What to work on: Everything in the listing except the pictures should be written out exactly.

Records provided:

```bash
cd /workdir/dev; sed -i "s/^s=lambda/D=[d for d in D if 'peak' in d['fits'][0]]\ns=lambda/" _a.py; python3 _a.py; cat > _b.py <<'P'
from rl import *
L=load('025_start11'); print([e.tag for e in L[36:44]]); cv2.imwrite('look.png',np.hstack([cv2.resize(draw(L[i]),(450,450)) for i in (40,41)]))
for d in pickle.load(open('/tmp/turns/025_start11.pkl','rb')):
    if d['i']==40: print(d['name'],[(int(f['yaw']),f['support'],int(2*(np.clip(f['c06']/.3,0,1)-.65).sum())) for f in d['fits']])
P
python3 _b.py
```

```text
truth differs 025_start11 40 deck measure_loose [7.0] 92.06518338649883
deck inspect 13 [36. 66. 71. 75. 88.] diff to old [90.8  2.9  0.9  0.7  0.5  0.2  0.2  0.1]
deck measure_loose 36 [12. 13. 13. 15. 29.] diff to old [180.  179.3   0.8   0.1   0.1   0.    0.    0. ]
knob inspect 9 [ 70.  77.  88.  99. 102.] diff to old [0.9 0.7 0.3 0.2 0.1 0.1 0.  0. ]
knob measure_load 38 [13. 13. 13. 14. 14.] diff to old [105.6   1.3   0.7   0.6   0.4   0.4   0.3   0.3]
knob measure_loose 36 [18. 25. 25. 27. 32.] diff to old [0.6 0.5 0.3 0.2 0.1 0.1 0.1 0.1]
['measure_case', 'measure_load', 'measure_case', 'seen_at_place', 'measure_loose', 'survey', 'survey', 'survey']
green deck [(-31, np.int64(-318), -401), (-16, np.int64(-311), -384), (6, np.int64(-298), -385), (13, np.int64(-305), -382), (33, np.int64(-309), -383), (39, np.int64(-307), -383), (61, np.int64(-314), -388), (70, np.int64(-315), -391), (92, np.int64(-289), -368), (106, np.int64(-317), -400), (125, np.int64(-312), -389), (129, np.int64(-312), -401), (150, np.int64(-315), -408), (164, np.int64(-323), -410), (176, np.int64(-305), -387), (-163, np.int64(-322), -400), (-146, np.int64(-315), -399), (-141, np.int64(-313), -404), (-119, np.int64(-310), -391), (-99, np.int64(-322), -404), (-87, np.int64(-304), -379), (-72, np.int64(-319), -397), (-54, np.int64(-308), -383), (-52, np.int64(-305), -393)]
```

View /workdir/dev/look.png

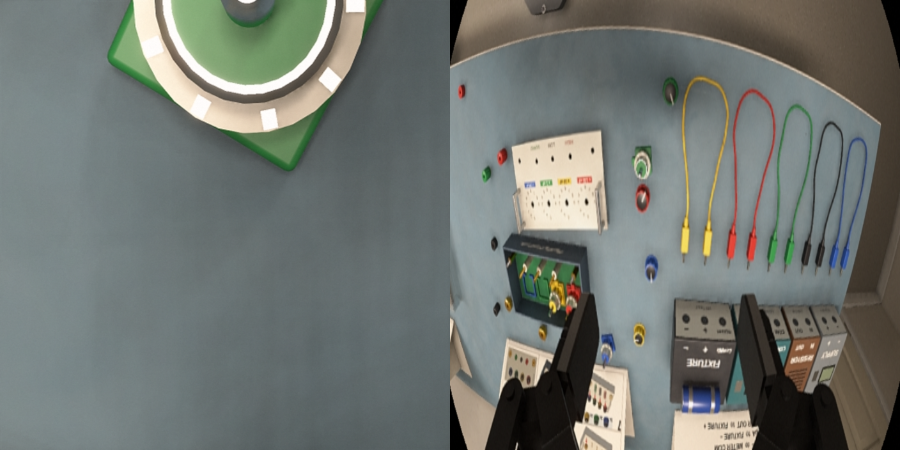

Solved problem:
```bash
cd /workdir/dev; sed -i "s/^s=lambda/D=[d for d in D if 'peak' in d['fits'][0]]\ns=lambda/" _a.py; python3 _a.py; cat > _b.py <<'P'
from rl import *
L=load('025_start11'); print([e.tag for e in L[36:44]]); cv2.imwrite('look.png',np.hstack([cv2.resize(draw(L[i]),(450,450)) for i in (40,41)]))
for d in pickle.load(open('/tmp/turns/025_start11.pkl','rb')):
    if d['i']==40: print(d['name'],[(int(f['yaw']),f['support'],int(2*(np.clip(f['c06']/.3,0,1)-.65).sum())) for f in d['fits']])
P
python3 _b.py
```

```text
truth differs 025_start11 40 deck measure_loose [7.0] 92.06518338649883
deck inspect 13 [36. 66. 71. 75. 88.] diff to old [90.8  2.9  0.9  0.7  0.5  0.2  0.2  0.1]
deck measure_loose 36 [12. 13. 13. 15. 29.] diff to old [180.  179.3   0.8   0.1   0.1   0.    0.    0. ]
knob inspect 9 [ 70.  77.  88.  99. 102.] diff to old [0.9 0.7 0.3 0.2 0.1 0.1 0.  0. ]
knob measure_load 38 [13. 13. 13. 14. 14.] diff to old [105.6   1.3   0.7   0.6   0.4   0.4   0.3   0.3]
knob measure_loose 36 [18. 25. 25. 27. 32.] diff to old [0.6 0.5 0.3 0.2 0.1 0.1 0.1 0.1]
['measure_case', 'measure_load', 'measure_case', 'seen_at_place', 'measure_loose', 'survey', 'survey', 'survey']
green deck [(-31, np.int64(-318), -401), (-16, np.int64(-311), -384), (6, np.int64(-298), -385), (13, np.int64(-305), -382), (33, np.int64(-309), -383), (39, np.int64(-307), -383), (61, np.int64(-314), -388), (70, np.int64(-315), -391), (92, np.int64(-289), -368), (106, np.int64(-317), -400), (125, np.int64(-312), -389), (129, np.int64(-312), -401), (150, np.int64(-315), -408), (164, np.int64(-323), -410), (176, np.int64(-305), -387), (-163, np.int64(-322), -400), (-146, np.int64(-315), -399), (-141, np.int64(-313), -404), (-119, np.int64(-310), -391), (-99, np.int64(-322), -404), (-87, np.int64(-304), -379), (-72, np.int64(-319), -397), (-54, np.int64(-308), -383), (-52, np.int64(-305), -393)]
```

View /workdir/dev/look.png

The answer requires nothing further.